Although the mentally ill, on average, are no more violent than the sane, even “crazy people” act within a cultural framework. They respond to cultural scripts that tell them “if this, then that.”

For example, the attack on the Planned Parenthood facility in Colorado last month probably made “sense” in the mind of the deluded perpetrator in light of the long standing demonization of abortion doctors and facilities by “normal” political and religious extremists.

The capacity to “compartmentalize,” and thus act upon “relentless principles” rather than “empathically modulated responses,” is certainly sometimes evident in girls and women.
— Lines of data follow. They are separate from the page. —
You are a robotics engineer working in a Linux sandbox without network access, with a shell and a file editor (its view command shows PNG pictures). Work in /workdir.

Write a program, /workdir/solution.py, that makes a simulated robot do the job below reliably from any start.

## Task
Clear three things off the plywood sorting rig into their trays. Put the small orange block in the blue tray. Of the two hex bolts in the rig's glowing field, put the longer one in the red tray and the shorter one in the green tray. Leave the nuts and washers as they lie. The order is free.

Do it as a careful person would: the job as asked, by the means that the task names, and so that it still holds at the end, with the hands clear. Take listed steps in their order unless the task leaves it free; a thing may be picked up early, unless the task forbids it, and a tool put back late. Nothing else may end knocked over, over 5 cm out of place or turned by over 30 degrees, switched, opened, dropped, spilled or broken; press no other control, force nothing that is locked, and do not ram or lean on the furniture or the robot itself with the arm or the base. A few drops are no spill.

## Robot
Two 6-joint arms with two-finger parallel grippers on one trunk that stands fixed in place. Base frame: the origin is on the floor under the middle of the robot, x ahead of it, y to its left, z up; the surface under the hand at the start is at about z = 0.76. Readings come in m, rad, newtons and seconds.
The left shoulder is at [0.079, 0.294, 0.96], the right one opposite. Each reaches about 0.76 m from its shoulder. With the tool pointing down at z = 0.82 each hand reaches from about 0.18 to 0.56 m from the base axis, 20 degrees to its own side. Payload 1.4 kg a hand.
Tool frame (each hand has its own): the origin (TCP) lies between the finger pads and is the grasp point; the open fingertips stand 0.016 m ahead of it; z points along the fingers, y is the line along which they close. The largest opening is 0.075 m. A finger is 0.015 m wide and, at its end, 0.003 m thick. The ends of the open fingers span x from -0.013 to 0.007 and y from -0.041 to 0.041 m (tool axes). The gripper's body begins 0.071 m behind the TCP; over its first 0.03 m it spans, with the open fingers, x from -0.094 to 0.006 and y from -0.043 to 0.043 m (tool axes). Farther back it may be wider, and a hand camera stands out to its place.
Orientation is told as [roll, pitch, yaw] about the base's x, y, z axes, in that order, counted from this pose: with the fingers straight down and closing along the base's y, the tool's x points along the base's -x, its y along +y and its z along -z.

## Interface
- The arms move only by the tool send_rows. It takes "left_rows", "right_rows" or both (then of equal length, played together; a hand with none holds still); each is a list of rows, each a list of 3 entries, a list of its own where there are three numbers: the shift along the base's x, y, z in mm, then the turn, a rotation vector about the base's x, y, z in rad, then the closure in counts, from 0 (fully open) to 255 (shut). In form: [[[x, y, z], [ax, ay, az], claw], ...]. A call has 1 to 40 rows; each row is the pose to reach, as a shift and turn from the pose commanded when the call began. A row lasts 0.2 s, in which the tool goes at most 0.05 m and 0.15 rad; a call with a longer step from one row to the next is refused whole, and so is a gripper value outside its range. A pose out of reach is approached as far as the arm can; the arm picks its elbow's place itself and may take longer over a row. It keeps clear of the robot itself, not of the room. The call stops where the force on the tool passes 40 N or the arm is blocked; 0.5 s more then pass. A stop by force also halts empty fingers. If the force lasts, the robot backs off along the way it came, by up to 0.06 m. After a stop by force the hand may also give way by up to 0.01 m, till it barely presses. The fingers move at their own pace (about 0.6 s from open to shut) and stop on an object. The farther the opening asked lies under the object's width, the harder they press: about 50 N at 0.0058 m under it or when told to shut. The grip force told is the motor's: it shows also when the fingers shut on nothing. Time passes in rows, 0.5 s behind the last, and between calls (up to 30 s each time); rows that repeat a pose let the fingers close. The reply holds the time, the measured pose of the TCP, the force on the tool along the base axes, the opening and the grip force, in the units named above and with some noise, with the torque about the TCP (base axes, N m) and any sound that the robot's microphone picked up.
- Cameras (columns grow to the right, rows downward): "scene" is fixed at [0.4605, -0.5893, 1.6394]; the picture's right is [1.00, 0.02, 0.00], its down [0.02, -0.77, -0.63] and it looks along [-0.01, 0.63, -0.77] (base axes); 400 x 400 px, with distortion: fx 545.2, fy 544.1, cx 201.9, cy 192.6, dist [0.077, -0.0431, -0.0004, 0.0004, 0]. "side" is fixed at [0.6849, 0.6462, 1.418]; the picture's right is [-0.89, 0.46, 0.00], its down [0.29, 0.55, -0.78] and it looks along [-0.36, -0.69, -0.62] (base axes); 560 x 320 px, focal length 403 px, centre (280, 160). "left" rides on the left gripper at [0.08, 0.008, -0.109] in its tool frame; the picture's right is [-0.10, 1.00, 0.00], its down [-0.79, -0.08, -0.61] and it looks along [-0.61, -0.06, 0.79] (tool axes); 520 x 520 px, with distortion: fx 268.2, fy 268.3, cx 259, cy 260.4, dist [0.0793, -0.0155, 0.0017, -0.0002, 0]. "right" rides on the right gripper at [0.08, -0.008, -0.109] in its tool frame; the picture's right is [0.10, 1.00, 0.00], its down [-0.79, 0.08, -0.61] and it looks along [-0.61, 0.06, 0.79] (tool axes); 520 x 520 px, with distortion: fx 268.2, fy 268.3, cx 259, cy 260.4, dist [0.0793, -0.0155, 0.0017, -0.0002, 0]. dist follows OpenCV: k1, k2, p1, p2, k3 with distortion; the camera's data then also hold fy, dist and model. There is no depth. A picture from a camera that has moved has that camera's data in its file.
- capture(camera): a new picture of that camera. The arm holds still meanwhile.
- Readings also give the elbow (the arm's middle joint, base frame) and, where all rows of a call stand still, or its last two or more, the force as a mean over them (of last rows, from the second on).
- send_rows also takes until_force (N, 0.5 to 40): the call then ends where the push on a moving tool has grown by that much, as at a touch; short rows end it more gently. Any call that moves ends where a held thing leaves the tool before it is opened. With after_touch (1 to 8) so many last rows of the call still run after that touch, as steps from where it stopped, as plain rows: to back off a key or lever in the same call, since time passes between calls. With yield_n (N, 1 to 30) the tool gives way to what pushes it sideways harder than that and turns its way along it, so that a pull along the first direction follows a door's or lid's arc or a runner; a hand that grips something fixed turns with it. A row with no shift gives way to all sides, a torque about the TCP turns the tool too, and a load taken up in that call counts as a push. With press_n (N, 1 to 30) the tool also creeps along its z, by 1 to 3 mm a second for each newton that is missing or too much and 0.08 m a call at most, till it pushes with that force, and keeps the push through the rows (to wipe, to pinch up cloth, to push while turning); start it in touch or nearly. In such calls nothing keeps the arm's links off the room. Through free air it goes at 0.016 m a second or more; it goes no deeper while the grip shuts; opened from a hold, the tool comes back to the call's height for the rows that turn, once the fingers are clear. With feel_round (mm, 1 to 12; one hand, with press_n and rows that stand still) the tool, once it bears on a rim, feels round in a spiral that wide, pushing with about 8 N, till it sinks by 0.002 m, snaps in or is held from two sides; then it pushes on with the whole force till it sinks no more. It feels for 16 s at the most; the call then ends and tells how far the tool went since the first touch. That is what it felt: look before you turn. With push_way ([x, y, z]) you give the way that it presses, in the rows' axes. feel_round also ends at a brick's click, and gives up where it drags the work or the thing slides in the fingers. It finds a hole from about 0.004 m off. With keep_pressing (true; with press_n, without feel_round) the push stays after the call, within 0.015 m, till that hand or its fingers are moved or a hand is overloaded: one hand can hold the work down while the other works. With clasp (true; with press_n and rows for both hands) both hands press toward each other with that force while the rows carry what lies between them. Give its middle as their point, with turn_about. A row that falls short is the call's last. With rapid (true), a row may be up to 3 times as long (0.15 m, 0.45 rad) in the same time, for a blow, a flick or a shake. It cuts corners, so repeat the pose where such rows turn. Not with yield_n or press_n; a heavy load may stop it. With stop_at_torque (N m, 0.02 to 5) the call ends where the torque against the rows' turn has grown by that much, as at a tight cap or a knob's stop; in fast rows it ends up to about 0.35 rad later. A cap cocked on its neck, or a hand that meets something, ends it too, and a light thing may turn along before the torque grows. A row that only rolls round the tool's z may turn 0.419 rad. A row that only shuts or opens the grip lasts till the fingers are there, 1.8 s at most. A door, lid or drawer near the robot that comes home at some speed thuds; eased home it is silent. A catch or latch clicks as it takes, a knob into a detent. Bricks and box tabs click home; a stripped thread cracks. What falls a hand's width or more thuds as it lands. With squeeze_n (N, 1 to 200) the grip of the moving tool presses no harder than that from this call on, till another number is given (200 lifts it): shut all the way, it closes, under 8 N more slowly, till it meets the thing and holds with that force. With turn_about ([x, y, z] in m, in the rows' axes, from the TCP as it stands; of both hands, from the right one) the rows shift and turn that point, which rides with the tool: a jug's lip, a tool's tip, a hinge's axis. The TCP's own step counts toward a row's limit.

But among males it is legendary.

When right-wing voices speak of a religious basis for imposing the death penalty on abortion doctors and homosexuals or religious extremists call for jihad and “Death to America,” is it little wonder that men who lack the compassion, empathy and civility that is the hallmark of sanity take these ideas to their “logical” violent conclusion.

At the same time, it does not mean that we can attack the civil liberties of troubled males through laws that are being labeled as mental-health efforts,  as some GOP politicians are attempting.

Finally, of course, there is the matter of arming troubled or “insane” males with lethal weapons. It is the access to guns that makes males in the United States so dangerous.

Despite growing gender equality in access to guns, both as a cultural and practical matter, it remains true that males are more gun-identified than females.

And, it is guns that make American violent behavior so lethal. Guns make suicide attempts particularly deadly (85 percent lethal versus less than 10 percent lethal for pills). It is guns in the hands of males that make domestic disputes–mostly violence against women–so dangerous.

It is guns that make cop-civilian confrontations so deadly (most of which involve males on both sides). It is guns that make extreme ideas in the heads of troubled males lead to dead bodies in churches, malls, Planned Parenthood clinics, movie theaters and in homes.

“Guns don’t kill people; people with guns kill people.” Or more accurately, “male people with guns kill people.”